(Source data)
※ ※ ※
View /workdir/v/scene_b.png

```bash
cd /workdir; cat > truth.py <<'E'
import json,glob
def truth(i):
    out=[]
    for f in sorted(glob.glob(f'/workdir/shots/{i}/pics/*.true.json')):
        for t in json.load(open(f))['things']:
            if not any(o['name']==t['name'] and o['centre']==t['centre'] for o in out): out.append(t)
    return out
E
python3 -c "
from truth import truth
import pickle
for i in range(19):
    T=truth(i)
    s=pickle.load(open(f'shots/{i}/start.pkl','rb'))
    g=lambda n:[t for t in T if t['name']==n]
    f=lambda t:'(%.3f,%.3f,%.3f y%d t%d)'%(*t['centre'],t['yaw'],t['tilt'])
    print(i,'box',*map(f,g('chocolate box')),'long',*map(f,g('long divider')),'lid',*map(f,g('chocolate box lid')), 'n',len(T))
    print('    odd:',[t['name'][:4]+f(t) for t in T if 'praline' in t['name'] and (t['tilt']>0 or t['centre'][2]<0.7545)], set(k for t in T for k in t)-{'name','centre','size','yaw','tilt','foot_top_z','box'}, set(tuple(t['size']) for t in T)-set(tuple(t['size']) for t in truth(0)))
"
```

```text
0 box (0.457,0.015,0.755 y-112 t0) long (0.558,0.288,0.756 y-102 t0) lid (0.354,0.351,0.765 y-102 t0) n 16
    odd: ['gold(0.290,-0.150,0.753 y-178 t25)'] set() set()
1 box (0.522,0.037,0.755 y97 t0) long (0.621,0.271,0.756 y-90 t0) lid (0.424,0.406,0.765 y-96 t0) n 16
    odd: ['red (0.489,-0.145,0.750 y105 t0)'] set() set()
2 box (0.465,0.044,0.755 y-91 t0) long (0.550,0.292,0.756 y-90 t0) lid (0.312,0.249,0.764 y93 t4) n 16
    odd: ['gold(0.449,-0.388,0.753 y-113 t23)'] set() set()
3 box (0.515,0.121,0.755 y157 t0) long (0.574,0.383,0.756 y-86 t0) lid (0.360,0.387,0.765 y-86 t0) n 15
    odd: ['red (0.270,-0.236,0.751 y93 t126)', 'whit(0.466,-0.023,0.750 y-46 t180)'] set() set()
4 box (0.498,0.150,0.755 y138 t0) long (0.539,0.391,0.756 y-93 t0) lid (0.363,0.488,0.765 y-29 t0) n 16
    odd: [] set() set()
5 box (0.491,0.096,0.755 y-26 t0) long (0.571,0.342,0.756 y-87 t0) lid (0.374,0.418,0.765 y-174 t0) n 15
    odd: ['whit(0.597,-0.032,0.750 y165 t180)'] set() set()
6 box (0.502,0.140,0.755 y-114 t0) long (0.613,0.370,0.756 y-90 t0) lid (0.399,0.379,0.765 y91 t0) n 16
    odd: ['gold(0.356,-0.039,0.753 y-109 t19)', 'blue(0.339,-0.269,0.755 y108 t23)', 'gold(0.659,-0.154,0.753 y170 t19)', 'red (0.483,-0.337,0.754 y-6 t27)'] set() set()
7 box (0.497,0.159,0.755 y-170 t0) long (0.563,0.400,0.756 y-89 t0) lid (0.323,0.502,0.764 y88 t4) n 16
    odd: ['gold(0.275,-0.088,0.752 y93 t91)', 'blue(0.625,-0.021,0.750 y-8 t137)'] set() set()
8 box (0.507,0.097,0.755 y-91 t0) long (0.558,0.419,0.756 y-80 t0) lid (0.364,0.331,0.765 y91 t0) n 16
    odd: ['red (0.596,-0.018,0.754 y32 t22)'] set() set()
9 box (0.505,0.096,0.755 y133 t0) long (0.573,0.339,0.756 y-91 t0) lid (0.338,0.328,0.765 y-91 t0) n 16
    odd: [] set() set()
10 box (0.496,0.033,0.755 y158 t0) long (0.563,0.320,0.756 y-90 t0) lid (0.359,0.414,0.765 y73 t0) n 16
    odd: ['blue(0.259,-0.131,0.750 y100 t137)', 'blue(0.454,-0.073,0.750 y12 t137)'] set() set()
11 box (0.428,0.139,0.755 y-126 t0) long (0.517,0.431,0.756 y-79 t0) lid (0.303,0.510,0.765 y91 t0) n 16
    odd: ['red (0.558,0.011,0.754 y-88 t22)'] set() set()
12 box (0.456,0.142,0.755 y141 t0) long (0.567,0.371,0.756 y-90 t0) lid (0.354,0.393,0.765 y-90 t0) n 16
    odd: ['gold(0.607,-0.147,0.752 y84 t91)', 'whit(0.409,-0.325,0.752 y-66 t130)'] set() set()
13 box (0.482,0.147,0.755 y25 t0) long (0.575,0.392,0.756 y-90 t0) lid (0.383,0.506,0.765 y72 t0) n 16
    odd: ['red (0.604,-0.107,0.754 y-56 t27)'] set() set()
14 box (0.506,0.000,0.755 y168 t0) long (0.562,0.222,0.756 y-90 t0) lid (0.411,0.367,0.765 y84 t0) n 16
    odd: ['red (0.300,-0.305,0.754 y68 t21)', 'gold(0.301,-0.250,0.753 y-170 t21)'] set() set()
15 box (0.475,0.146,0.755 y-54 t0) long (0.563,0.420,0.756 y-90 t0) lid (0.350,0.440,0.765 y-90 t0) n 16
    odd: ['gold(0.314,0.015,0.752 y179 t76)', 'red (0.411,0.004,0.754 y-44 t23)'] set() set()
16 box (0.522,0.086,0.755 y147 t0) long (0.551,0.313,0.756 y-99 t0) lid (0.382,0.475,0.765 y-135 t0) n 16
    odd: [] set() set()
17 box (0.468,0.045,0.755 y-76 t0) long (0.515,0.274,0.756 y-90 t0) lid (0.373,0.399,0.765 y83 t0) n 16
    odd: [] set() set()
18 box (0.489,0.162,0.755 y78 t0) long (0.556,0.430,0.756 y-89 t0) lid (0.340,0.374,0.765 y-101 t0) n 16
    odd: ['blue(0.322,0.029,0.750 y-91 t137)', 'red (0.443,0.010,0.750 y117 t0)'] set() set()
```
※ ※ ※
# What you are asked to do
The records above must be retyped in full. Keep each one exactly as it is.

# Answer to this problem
View /workdir/v/scene_b.png

```bash
cd /workdir; cat > truth.py <<'E'
import json,glob
def truth(i):
    out=[]
    for f in sorted(glob.glob(f'/workdir/shots/{i}/pics/*.true.json')):
        for t in json.load(open(f))['things']:
            if not any(o['name']==t['name'] and o['centre']==t['centre'] for o in out): out.append(t)
    return out
E
python3 -c "
from truth import truth
import pickle
for i in range(19):
    T=truth(i)
    s=pickle.load(open(f'shots/{i}/start.pkl','rb'))
    g=lambda n:[t for t in T if t['name']==n]
    f=lambda t:'(%.3f,%.3f,%.3f y%d t%d)'%(*t['centre'],t['yaw'],t['tilt'])
    print(i,'box',*map(f,g('chocolate box')),'long',*map(f,g('long divider')),'lid',*map(f,g('chocolate box lid')), 'n',len(T))
    print('    odd:',[t['name'][:4]+f(t) for t in T if 'praline' in t['name'] and (t['tilt']>0 or t['centre'][2]<0.7545)], set(k for t in T for k in t)-{'name','centre','size','yaw','tilt','foot_top_z','box'}, set(tuple(t['size']) for t in T)-set(tuple(t['size']) for t in truth(0)))
"
```

```text
0 box (0.457,0.015,0.755 y-112 t0) long (0.558,0.288,0.756 y-102 t0) lid (0.354,0.351,0.765 y-102 t0) n 16
    odd: ['gold(0.290,-0.150,0.753 y-178 t25)'] set() set()
1 box (0.522,0.037,0.755 y97 t0) long (0.621,0.271,0.756 y-90 t0) lid (0.424,0.406,0.765 y-96 t0) n 16
    odd: ['red (0.489,-0.145,0.750 y105 t0)'] set() set()
2 box (0.465,0.044,0.755 y-91 t0) long (0.550,0.292,0.756 y-90 t0) lid (0.312,0.249,0.764 y93 t4) n 16
    odd: ['gold(0.449,-0.388,0.753 y-113 t23)'] set() set()
3 box (0.515,0.121,0.755 y157 t0) long (0.574,0.383,0.756 y-86 t0) lid (0.360,0.387,0.765 y-86 t0) n 15
    odd: ['red (0.270,-0.236,0.751 y93 t126)', 'whit(0.466,-0.023,0.750 y-46 t180)'] set() set()
4 box (0.498,0.150,0.755 y138 t0) long (0.539,0.391,0.756 y-93 t0) lid (0.363,0.488,0.765 y-29 t0) n 16
    odd: [] set() set()
5 box (0.491,0.096,0.755 y-26 t0) long (0.571,0.342,0.756 y-87 t0) lid (0.374,0.418,0.765 y-174 t0) n 15
    odd: ['whit(0.597,-0.032,0.750 y165 t180)'] set() set()
6 box (0.502,0.140,0.755 y-114 t0) long (0.613,0.370,0.756 y-90 t0) lid (0.399,0.379,0.765 y91 t0) n 16
    odd: ['gold(0.356,-0.039,0.753 y-109 t19)', 'blue(0.339,-0.269,0.755 y108 t23)', 'gold(0.659,-0.154,0.753 y170 t19)', 'red (0.483,-0.337,0.754 y-6 t27)'] set() set()
7 box (0.497,0.159,0.755 y-170 t0) long (0.563,0.400,0.756 y-89 t0) lid (0.323,0.502,0.764 y88 t4) n 16
    odd: ['gold(0.275,-0.088,0.752 y93 t91)', 'blue(0.625,-0.021,0.750 y-8 t137)'] set() set()
8 box (0.507,0.097,0.755 y-91 t0) long (0.558,0.419,0.756 y-80 t0) lid (0.364,0.331,0.765 y91 t0) n 16
    odd: ['red (0.596,-0.018,0.754 y32 t22)'] set() set()
9 box (0.505,0.096,0.755 y133 t0) long (0.573,0.339,0.756 y-91 t0) lid (0.338,0.328,0.765 y-91 t0) n 16
    odd: [] set() set()
10 box (0.496,0.033,0.755 y158 t0) long (0.563,0.320,0.756 y-90 t0) lid (0.359,0.414,0.765 y73 t0) n 16
    odd: ['blue(0.259,-0.131,0.750 y100 t137)', 'blue(0.454,-0.073,0.750 y12 t137)'] set() set()
11 box (0.428,0.139,0.755 y-126 t0) long (0.517,0.431,0.756 y-79 t0) lid (0.303,0.510,0.765 y91 t0) n 16
    odd: ['red (0.558,0.011,0.754 y-88 t22)'] set() set()
12 box (0.456,0.142,0.755 y141 t0) long (0.567,0.371,0.756 y-90 t0) lid (0.354,0.393,0.765 y-90 t0) n 16
    odd: ['gold(0.607,-0.147,0.752 y84 t91)', 'whit(0.409,-0.325,0.752 y-66 t130)'] set() set()
13 box (0.482,0.147,0.755 y25 t0) long (0.575,0.392,0.756 y-90 t0) lid (0.383,0.506,0.765 y72 t0) n 16
    odd: ['red (0.604,-0.107,0.754 y-56 t27)'] set() set()
14 box (0.506,0.000,0.755 y168 t0) long (0.562,0.222,0.756 y-90 t0) lid (0.411,0.367,0.765 y84 t0) n 16
    odd: ['red (0.300,-0.305,0.754 y68 t21)', 'gold(0.301,-0.250,0.753 y-170 t21)'] set() set()
15 box (0.475,0.146,0.755 y-54 t0) long (0.563,0.420,0.756 y-90 t0) lid (0.350,0.440,0.765 y-90 t0) n 16
    odd: ['gold(0.314,0.015,0.752 y179 t76)', 'red (0.411,0.004,0.754 y-44 t23)'] set() set()
16 box (0.522,0.086,0.755 y147 t0) long (0.551,0.313,0.756 y-99 t0) lid (0.382,0.475,0.765 y-135 t0) n 16
    odd: [] set() set()
17 box (0.468,0.045,0.755 y-76 t0) long (0.515,0.274,0.756 y-90 t0) lid (0.373,0.399,0.765 y83 t0) n 16
    odd: [] set() set()
18 box (0.489,0.162,0.755 y78 t0) long (0.556,0.430,0.756 y-89 t0) lid (0.340,0.374,0.765 y-101 t0) n 16
    odd: ['blue(0.322,0.029,0.750 y-91 t137)', 'red (0.443,0.010,0.750 y117 t0)'] set() set()
```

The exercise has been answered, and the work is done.